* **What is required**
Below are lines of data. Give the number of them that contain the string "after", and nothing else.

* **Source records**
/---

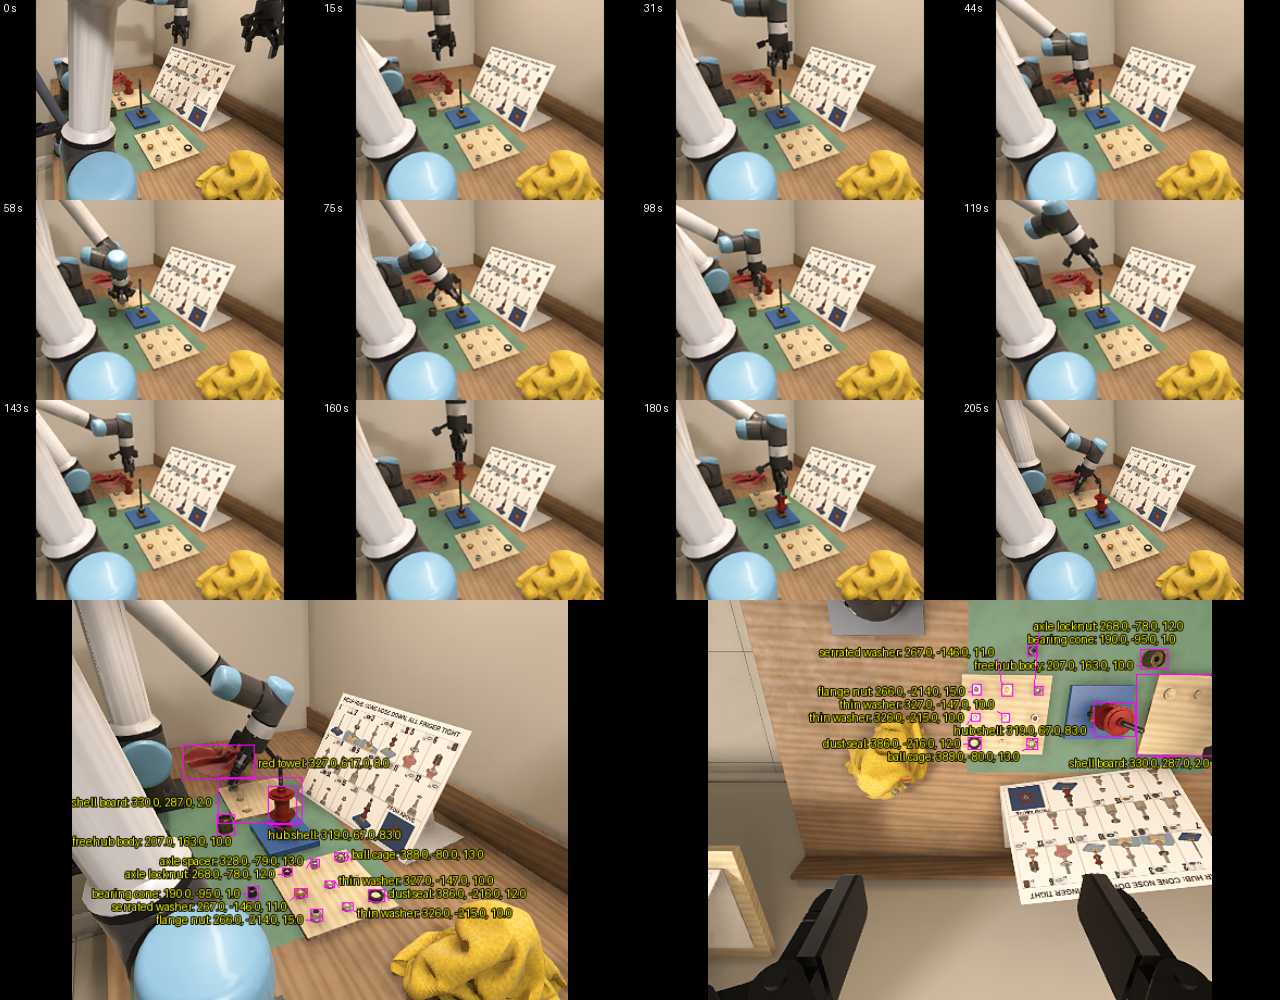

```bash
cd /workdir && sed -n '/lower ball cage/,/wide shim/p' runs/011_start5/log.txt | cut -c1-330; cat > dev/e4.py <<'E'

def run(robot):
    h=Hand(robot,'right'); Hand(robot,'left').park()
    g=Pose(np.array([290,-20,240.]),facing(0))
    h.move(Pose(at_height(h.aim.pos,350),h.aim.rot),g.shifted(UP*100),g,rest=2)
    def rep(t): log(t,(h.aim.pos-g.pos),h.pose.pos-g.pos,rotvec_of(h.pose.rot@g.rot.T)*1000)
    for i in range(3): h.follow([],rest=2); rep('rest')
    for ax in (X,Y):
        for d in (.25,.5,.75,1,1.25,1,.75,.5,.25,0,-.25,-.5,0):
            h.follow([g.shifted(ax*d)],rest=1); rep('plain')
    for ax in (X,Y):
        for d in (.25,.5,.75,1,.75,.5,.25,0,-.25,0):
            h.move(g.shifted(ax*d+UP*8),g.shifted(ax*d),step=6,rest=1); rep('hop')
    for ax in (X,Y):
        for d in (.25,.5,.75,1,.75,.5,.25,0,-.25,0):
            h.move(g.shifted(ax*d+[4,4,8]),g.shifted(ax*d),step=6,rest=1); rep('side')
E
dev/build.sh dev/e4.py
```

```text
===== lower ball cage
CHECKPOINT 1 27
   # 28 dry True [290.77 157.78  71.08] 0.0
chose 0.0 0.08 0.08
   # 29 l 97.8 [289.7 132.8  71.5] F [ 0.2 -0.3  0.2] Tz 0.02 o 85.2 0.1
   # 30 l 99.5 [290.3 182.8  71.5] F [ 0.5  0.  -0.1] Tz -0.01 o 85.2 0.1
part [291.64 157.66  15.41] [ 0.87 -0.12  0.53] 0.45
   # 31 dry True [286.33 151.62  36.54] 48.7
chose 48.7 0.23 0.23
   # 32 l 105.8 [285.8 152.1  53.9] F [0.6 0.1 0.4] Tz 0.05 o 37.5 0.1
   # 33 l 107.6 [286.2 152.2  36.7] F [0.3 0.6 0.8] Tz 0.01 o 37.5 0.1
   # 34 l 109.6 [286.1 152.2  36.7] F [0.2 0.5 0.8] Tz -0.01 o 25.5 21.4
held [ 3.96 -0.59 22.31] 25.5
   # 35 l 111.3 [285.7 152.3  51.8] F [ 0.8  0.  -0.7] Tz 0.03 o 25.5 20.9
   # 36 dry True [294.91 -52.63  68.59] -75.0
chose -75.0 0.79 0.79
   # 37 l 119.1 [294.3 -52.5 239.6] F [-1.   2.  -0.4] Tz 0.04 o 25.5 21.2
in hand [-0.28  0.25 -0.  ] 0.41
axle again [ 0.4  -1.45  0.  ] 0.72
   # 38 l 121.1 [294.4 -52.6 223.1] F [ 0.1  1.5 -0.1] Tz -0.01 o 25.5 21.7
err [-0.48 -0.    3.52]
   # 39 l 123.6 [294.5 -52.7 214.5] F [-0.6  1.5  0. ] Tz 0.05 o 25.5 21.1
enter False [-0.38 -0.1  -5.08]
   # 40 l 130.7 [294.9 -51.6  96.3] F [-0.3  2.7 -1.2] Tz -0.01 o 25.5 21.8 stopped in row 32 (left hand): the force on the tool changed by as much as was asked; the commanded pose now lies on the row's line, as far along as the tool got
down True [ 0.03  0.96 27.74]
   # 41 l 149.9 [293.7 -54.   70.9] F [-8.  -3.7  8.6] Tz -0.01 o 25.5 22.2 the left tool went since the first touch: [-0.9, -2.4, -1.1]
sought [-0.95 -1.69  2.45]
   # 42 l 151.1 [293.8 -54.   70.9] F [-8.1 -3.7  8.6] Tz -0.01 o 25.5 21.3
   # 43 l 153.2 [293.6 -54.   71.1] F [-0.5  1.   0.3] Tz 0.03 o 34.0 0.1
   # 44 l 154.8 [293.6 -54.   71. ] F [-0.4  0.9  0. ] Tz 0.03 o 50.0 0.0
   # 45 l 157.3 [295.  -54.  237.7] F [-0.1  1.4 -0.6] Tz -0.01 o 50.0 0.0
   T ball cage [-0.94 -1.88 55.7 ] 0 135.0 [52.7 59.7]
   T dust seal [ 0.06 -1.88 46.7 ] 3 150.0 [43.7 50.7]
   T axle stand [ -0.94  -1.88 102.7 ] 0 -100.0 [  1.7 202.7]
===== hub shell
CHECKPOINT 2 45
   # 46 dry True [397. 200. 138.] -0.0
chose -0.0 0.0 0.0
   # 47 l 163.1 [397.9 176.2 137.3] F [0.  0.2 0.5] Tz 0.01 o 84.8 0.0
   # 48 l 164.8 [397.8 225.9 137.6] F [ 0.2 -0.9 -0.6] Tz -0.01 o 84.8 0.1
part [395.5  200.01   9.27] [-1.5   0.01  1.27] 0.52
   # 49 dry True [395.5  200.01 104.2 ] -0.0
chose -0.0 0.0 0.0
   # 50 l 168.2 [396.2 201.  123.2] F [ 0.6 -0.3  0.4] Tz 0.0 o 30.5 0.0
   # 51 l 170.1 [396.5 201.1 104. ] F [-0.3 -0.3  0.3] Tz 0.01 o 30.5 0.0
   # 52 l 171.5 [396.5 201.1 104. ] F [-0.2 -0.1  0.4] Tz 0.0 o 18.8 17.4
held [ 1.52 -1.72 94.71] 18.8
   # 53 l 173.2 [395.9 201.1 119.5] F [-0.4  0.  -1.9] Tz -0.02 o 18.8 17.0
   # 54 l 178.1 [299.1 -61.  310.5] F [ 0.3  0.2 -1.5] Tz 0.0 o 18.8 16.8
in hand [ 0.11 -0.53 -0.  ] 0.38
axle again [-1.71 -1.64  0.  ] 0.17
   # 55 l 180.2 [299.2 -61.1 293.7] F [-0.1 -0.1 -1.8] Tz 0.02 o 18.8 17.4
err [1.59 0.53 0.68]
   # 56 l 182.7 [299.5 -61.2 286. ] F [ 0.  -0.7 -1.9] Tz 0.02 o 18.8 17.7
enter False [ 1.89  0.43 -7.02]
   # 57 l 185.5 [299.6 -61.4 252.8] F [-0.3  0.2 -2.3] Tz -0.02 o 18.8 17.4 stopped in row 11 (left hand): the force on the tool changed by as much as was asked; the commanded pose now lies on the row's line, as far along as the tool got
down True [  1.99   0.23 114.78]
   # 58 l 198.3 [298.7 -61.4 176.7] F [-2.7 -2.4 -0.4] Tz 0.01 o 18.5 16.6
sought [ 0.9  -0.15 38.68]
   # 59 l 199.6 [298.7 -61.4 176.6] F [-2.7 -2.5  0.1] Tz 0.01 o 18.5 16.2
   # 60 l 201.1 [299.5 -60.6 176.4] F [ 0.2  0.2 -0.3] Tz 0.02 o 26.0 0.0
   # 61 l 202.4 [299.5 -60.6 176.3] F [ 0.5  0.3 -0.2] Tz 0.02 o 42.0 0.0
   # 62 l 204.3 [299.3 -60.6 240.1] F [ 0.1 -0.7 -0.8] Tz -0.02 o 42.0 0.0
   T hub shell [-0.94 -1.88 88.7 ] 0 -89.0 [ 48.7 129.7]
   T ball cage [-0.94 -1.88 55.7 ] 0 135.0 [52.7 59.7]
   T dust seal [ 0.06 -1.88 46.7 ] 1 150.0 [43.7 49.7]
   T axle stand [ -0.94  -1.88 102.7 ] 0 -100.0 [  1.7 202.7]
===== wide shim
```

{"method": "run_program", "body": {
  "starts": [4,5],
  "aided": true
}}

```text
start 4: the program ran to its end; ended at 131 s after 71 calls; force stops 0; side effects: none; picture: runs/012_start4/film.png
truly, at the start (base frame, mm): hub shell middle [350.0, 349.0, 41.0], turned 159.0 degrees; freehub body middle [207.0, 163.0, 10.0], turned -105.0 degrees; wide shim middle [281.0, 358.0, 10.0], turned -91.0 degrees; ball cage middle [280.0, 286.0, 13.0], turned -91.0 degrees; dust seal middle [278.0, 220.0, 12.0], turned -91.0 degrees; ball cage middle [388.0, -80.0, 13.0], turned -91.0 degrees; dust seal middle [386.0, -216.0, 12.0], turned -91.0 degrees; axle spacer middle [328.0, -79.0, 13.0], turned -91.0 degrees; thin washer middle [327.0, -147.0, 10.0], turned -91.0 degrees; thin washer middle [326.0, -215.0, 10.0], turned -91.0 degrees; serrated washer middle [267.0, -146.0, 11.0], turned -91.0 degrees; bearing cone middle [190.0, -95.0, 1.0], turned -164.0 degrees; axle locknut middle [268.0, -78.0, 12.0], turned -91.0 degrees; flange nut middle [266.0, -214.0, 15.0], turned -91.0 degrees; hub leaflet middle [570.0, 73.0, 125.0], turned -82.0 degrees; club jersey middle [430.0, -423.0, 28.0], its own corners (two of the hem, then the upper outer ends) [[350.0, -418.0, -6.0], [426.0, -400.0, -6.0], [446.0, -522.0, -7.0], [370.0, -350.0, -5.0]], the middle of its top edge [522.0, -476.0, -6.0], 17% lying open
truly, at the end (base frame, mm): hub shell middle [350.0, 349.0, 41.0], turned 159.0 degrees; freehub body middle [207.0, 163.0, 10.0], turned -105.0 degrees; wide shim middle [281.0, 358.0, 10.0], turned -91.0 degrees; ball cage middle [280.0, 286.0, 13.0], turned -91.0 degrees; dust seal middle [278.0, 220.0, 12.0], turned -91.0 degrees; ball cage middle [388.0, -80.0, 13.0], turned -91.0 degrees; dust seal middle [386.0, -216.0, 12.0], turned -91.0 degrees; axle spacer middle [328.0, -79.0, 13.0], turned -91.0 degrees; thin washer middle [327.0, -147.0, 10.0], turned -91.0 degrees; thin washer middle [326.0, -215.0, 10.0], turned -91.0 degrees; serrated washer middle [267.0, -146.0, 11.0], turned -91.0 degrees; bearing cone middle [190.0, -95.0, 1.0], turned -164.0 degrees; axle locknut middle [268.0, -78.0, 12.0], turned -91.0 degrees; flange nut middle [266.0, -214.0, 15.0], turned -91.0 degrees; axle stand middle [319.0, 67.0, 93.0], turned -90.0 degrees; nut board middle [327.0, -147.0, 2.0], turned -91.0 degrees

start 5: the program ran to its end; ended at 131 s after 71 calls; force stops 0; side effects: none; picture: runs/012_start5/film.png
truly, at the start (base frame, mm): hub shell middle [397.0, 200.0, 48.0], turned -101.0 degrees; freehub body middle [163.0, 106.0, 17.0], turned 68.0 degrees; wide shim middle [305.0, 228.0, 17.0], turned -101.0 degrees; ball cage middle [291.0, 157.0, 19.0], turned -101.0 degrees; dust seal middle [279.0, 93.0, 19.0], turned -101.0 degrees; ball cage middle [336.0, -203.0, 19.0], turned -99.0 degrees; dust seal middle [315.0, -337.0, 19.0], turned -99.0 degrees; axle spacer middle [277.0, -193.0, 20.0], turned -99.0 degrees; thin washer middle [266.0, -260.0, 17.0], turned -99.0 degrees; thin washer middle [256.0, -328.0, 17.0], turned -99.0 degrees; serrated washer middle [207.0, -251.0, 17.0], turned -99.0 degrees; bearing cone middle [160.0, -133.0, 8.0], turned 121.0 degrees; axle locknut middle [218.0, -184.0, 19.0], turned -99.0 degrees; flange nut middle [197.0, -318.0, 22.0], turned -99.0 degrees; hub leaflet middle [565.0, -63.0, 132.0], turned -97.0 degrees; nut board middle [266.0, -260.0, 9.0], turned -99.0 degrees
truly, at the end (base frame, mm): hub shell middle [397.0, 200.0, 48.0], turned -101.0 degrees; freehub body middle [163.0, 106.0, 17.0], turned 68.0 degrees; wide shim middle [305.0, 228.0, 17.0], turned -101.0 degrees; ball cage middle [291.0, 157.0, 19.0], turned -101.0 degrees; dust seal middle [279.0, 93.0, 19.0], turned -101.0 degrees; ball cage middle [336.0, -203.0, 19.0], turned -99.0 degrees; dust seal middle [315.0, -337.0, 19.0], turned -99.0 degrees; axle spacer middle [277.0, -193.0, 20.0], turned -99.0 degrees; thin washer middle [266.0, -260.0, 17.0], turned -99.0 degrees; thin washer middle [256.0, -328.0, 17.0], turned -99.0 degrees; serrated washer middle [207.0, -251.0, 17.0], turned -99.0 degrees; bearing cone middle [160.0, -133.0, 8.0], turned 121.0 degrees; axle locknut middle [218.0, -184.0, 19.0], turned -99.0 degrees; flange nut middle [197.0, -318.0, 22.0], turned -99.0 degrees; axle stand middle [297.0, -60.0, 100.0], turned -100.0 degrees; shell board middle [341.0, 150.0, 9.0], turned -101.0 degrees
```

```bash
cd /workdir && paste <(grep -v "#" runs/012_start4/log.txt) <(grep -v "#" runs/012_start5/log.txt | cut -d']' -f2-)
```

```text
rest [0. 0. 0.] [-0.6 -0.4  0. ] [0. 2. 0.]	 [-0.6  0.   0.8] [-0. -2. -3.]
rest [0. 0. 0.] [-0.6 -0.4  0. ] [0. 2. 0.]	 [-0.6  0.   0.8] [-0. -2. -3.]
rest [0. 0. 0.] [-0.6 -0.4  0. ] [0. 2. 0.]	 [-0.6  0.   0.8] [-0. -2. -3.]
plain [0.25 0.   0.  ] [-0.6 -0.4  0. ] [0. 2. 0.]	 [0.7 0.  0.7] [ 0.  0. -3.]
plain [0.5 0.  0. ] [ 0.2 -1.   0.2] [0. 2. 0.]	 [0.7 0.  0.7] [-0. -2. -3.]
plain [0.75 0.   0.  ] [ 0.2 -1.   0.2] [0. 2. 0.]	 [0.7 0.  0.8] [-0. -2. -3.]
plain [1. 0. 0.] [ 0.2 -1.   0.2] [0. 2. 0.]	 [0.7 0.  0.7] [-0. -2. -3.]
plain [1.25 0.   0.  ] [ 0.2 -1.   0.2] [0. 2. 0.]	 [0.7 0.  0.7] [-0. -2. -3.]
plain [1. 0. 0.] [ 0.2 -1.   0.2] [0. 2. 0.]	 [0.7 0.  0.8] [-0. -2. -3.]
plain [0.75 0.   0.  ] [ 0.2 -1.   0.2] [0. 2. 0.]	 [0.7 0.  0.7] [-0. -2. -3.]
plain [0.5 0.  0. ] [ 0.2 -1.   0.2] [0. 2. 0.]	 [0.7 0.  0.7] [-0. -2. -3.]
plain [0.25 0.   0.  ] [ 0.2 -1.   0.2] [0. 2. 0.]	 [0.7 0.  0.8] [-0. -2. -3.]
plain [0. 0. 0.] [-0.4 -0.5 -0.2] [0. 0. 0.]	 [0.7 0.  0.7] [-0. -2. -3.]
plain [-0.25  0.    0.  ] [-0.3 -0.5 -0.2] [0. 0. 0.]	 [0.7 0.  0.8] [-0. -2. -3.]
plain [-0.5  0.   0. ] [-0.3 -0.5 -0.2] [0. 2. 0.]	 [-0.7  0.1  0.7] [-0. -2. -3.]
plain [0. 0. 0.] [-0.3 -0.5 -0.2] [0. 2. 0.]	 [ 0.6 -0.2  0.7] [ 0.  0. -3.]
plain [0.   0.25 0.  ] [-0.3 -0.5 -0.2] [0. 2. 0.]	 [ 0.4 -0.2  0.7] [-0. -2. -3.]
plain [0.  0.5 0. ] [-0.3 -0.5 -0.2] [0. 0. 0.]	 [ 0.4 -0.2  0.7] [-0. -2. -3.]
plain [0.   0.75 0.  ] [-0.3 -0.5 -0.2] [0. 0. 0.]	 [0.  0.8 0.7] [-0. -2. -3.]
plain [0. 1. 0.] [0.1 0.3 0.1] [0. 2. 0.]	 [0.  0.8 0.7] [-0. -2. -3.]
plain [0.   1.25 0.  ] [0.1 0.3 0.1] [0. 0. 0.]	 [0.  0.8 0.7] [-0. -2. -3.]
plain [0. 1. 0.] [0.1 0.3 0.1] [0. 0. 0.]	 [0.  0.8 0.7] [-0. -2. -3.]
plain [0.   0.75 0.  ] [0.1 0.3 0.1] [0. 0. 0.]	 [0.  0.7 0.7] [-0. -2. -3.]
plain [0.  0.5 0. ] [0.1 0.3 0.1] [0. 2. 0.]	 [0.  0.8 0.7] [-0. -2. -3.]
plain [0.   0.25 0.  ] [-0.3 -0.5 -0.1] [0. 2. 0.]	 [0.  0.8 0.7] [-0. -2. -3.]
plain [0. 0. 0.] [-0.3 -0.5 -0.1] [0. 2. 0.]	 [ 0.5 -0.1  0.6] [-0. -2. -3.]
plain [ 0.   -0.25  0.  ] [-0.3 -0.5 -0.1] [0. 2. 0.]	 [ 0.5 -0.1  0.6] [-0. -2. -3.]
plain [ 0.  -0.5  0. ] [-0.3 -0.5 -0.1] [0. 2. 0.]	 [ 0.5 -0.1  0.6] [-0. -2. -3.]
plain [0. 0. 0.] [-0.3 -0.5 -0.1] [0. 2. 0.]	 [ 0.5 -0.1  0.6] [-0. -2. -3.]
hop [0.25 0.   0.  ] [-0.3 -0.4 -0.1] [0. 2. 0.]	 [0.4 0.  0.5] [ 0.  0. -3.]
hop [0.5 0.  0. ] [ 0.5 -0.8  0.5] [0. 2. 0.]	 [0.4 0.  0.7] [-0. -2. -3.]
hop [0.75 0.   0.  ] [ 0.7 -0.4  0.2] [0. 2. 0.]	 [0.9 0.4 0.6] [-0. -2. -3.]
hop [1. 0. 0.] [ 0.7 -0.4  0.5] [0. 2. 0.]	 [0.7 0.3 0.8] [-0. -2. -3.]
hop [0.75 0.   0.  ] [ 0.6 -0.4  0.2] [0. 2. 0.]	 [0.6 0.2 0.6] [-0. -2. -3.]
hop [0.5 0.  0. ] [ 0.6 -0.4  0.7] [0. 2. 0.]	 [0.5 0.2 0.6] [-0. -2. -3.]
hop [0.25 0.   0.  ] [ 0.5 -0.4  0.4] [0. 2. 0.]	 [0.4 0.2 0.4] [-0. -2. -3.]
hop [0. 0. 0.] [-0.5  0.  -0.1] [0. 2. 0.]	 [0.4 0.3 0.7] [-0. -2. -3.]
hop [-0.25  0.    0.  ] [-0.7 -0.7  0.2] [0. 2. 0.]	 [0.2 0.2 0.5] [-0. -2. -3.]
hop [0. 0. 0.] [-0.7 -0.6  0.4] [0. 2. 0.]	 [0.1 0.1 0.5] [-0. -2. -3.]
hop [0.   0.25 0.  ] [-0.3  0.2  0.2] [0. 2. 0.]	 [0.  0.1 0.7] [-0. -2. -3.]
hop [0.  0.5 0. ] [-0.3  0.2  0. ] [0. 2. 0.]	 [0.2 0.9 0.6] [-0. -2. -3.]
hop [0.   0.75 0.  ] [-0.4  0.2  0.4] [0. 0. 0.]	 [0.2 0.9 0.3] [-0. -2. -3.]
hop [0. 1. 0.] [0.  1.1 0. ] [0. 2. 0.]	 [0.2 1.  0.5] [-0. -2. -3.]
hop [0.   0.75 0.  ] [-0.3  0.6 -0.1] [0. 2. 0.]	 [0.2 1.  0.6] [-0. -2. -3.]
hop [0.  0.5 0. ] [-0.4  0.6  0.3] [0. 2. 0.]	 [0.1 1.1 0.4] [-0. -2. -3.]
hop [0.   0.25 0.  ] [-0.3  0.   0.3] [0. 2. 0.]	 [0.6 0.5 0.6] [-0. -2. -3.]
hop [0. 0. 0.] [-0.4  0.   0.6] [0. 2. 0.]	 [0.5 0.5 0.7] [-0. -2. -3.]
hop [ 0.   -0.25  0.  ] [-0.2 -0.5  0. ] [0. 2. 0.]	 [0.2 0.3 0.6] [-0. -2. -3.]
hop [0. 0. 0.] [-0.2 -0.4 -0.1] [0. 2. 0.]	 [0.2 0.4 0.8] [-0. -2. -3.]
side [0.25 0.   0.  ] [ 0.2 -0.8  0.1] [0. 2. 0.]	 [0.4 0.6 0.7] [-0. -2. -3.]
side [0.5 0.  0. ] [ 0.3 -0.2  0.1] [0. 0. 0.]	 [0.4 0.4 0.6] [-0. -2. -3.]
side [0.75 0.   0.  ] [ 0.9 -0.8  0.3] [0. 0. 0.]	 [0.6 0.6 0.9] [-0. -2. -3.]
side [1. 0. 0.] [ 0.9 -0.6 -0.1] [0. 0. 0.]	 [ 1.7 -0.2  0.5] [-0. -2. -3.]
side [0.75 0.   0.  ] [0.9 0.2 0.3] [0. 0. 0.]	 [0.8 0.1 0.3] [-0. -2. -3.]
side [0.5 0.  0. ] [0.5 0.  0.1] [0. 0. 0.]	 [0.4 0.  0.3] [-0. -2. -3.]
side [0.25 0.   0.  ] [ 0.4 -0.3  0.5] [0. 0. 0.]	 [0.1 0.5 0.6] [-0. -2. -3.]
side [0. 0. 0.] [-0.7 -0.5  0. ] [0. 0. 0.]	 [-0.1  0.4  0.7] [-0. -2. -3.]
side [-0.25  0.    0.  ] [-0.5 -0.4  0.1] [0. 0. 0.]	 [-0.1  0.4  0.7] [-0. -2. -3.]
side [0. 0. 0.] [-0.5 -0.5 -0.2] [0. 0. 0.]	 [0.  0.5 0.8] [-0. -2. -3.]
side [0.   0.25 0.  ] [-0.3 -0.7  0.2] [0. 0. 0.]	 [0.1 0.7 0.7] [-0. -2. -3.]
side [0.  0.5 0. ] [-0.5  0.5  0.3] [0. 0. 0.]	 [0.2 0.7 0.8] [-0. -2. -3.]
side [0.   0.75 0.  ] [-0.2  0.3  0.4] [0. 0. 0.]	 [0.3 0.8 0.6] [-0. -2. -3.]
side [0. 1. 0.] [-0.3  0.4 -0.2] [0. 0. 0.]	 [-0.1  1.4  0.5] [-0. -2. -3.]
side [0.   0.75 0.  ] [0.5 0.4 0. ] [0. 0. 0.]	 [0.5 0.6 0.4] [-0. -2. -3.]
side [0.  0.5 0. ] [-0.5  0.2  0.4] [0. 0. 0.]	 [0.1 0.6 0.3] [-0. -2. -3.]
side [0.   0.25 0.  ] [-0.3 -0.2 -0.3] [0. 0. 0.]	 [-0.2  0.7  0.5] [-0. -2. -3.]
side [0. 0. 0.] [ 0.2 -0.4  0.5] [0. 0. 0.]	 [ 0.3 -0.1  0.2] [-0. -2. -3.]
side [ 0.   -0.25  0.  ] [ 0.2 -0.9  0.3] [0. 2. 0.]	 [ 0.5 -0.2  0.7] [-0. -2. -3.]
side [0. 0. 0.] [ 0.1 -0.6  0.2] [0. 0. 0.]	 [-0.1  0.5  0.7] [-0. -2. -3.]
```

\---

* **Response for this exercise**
2